In this example, we consider the design of an $$M/M/N$$ queuing system, and we study the sensitivity of the design with respect to various parameters, such as the maximum total delay and total service rate.

This example was described in the paper Differentiating through Log-Log Convex Programs.

We consider the optimization of a (Markovian) queuing system, with $$N$$ queues. A queuing system is a collection of queues, in which queued items wait to be served; the queued items might be threads in an operating system, or packets in an input or output buffer of a networking system. A natural goal to minimize the service load of the system, given constraints on various properties of the queuing system, such as limits on the maximum delay or latency. In this example, we formulate this design problem as a log-log convex program (LLCP), and compute the sensitivity of the design variables with respect to the parameters. The queuing system under consideration here is known as an $$M/M/N$$ queue.

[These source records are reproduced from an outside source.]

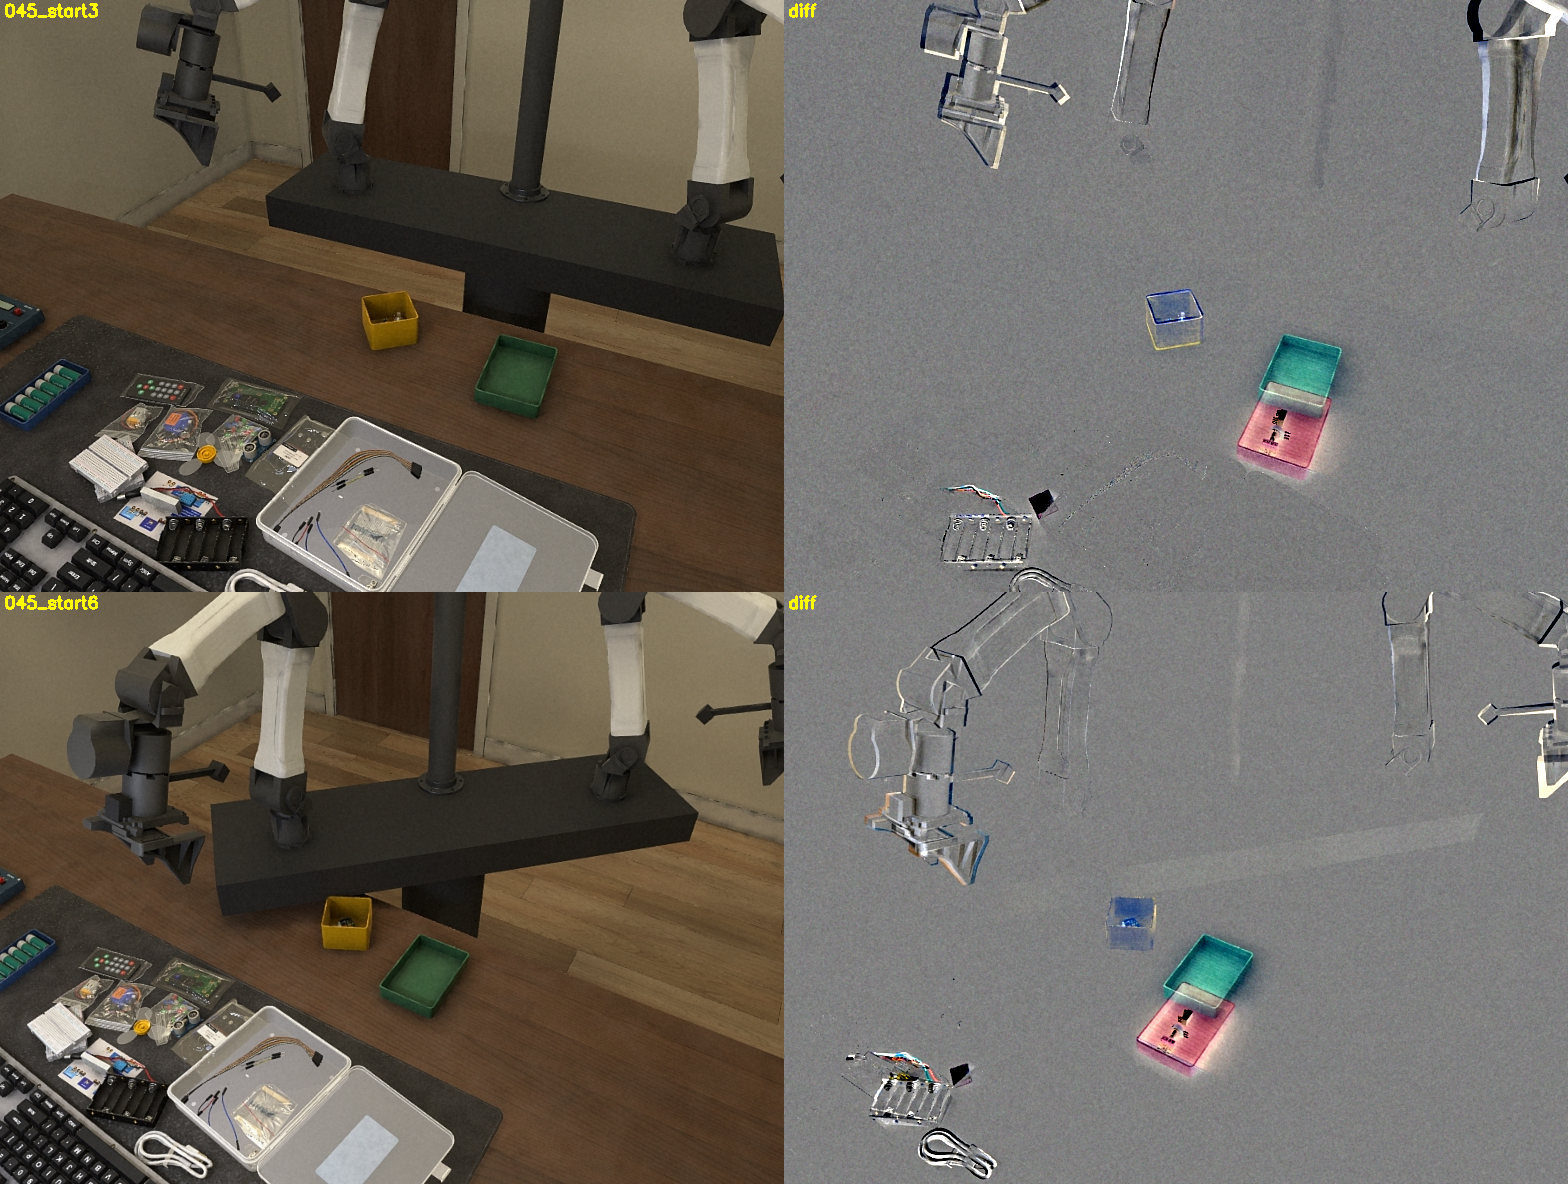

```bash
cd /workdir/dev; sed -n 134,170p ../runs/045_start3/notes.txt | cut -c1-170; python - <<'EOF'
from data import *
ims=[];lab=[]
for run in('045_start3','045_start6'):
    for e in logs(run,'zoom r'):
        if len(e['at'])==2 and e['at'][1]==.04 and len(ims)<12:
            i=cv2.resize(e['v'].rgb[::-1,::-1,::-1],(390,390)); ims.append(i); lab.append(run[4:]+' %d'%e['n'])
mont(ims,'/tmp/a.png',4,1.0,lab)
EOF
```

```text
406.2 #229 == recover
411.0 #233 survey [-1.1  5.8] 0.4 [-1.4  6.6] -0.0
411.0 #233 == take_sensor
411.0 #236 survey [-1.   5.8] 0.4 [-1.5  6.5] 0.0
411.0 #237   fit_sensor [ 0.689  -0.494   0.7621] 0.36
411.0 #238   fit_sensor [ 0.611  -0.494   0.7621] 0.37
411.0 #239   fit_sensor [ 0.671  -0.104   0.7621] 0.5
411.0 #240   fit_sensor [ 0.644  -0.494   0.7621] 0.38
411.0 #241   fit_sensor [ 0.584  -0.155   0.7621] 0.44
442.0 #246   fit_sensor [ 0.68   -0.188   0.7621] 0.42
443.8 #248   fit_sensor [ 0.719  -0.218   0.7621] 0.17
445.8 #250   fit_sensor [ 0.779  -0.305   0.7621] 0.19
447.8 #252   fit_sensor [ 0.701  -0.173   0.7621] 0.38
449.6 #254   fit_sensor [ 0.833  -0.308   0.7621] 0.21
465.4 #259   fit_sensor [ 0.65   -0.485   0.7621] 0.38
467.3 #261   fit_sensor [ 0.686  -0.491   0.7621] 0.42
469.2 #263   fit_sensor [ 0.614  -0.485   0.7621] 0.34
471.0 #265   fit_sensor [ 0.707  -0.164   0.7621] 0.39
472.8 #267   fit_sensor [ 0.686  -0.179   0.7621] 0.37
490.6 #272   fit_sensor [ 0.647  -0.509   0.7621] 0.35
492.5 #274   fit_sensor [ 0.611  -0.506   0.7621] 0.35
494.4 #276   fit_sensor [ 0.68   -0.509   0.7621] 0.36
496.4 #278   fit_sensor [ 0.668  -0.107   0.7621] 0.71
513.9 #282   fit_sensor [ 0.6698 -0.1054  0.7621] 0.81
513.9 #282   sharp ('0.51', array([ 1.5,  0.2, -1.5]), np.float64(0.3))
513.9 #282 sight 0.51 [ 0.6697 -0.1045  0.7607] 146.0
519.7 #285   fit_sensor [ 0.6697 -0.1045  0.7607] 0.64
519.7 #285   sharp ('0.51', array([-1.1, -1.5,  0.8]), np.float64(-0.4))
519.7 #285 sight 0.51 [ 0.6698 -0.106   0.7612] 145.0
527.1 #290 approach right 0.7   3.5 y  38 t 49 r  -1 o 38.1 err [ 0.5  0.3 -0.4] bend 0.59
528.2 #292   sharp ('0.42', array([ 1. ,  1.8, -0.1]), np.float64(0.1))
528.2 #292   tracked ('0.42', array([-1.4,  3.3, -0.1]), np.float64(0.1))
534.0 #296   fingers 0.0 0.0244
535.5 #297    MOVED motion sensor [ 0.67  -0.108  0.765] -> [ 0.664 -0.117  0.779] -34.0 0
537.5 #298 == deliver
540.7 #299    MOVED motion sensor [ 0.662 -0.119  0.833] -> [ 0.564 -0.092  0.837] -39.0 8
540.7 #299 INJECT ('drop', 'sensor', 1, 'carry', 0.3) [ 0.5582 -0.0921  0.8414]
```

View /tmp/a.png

We assume that items arriving at the $$i$$th queue are generated by a Poisson process with rate $$\lambda_i$$, and that the service times for the $$i$$th queue follow an exponential distribution with parameter $$\mu_i$$, for $$i=1, \ldots, N$$. The of the queuing system is a function $$\ell : \mathbf{R}^{N}_{++} \times \mathbf{R}^{N}_{++} \to \mathbf{R}^{N}_{++}$$ of the arrival rate vector $$\lambda$$ and the service rate vector $$\mu$$, with components

$\ell_i(\lambda, \mu) = \frac{\mu_i}{\lambda_i}, \quad i=1, \ldots, N.$

(This is the reciprocal of the traffic load, which is usually denoted by $$\rho$$.) Similarly, the queue occupancy, the average delay, and the total delay of the system are (respectively) functions $$q$$, $$w$$, and $$d$$ of $$\lambda$$ and $$\mu$$, with components

$q_i(\lambda, \mu) = \frac{\ell_i(\lambda, \mu)^{-2}}{1 - \ell_i(\lambda, \mu)^{-1}}, \quad w_i(\lambda, \mu) = \frac{q_i(\lambda, \mu)}{\lambda_i} + \frac{1}{\mu_i}, \quad d_i(\lambda, \mu) = \frac{1}{\mu_i - \lambda_i}$

These functions have domain $$\{(\lambda, \mu) \in \mathbf{R}^{N}_{++} \times \mathbf{R}^{N}_{++} \mid \lambda < \mu \}$$, where the inequality is meant elementwise. The queuing system has limits on the queue occupancy, average queuing delay, and total delay, which must satisfy

$q(\lambda, \mu) \leq q_{\max}, \quad w(\lambda, \mu) \leq w_{\max}, \quad d(\lambda, \mu) \leq d_{\max},$

where $$q_{\max}$$, $$w_{\max}$$, and $$d_{\max} \in \mathbf{R}^{N}_{++}$$ are parameters and the inequalities are meant elementwise. Additionally, the arrival rate vector $$\lambda$$ must be at least $$\lambda_{\mathrm{min}} \in \mathbf{R}^{N}_{++}$$, and the sum of the service rates must be no greater than $$\mu_{\max} \in \mathbf{R}_{++}$$.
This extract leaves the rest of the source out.